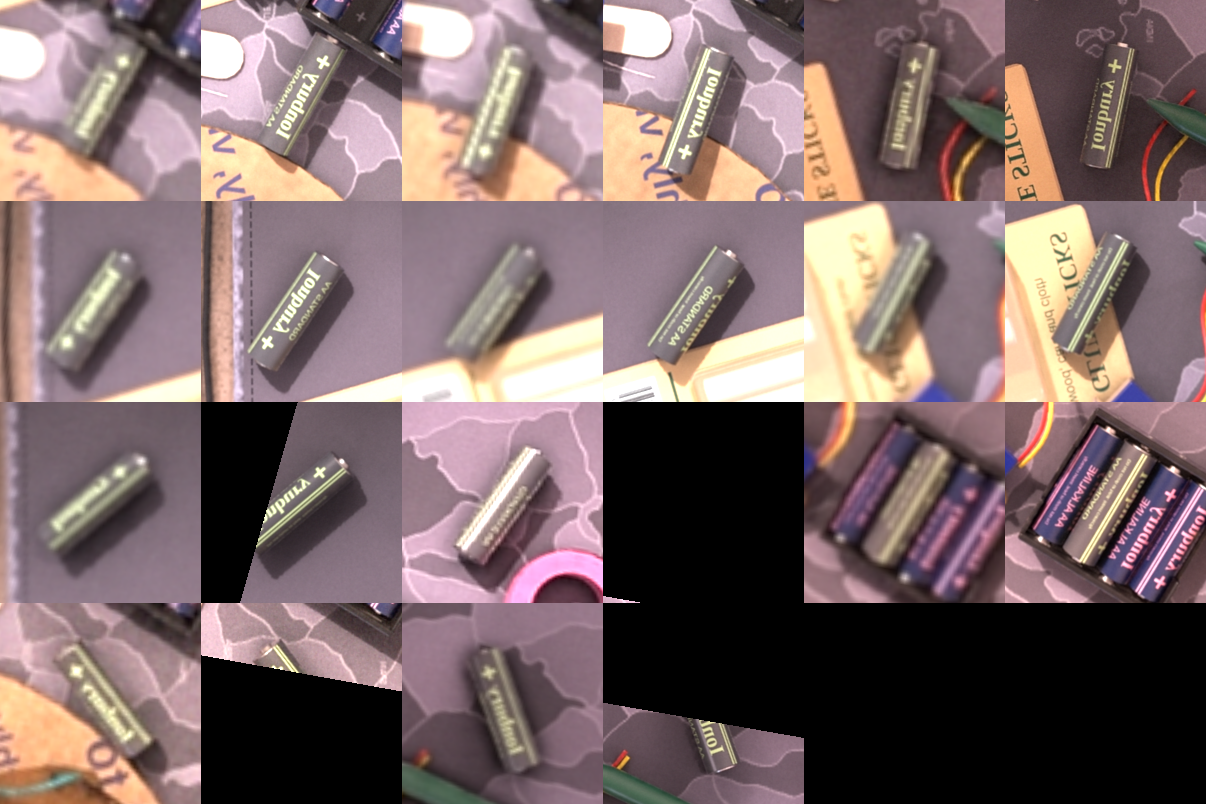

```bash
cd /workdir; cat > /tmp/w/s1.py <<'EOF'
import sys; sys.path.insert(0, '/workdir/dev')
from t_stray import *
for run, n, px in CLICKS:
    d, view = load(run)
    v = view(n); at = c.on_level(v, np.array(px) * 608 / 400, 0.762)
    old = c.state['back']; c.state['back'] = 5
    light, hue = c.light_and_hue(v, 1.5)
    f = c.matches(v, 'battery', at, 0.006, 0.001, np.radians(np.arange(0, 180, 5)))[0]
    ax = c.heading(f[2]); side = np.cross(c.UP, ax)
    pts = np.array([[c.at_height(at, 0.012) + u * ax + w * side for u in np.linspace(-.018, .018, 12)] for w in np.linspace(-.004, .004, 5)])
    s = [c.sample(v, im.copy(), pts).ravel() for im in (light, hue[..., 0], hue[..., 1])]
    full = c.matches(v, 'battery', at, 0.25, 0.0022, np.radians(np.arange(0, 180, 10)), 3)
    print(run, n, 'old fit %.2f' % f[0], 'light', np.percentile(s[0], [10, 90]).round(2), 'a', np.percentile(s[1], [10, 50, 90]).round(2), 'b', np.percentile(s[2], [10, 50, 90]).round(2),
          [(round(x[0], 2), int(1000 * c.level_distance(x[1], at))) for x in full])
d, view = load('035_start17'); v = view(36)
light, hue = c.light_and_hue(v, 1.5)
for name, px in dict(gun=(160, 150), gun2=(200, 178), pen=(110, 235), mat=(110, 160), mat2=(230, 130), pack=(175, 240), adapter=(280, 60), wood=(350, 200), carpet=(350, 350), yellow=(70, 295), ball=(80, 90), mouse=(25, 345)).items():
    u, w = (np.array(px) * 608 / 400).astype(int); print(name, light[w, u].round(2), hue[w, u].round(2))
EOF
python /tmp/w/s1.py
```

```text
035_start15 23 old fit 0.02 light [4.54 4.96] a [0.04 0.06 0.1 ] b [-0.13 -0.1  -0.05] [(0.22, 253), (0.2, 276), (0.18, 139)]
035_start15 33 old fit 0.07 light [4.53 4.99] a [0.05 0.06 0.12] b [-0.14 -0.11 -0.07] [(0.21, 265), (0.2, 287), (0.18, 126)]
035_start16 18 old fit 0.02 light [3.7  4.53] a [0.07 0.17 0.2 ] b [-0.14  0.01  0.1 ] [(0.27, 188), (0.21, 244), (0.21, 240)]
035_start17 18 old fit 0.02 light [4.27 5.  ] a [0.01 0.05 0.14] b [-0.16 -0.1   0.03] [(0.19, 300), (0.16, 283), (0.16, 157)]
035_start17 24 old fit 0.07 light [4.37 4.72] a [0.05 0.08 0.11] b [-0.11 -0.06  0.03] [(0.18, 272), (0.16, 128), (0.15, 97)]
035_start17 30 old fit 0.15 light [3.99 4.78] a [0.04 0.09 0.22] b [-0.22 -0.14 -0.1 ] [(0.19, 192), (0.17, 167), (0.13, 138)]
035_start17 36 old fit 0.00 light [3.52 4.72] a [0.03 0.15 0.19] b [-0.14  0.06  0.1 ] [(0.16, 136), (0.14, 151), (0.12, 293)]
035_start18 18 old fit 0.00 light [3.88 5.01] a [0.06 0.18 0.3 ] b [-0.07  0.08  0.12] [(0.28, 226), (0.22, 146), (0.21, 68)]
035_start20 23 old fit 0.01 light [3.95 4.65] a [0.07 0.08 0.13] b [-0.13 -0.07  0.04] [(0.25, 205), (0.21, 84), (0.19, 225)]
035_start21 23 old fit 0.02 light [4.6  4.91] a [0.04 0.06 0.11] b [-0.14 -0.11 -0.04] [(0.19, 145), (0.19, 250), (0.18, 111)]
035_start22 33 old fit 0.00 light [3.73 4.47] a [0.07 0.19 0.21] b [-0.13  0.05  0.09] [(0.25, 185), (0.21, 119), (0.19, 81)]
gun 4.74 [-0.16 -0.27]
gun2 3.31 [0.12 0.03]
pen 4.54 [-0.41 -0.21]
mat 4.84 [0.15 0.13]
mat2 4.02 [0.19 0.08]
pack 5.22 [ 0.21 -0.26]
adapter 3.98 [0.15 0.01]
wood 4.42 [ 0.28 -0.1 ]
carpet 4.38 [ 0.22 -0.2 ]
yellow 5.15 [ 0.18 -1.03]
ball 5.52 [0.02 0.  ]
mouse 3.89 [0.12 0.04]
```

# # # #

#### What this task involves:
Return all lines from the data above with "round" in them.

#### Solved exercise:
    print(run, n, 'old fit %.2f' % f[0], 'light', np.percentile(s[0], [10, 90]).round(2), 'a', np.percentile(s[1], [10, 50, 90]).round(2), 'b', np.percentile(s[2], [10, 50, 90]).round(2),
          [(round(x[0], 2), int(1000 * c.level_distance(x[1], at))) for x in full])
    u, w = (np.array(px) * 608 / 400).astype(int); print(name, light[w, u].round(2), hue[w, u].round(2))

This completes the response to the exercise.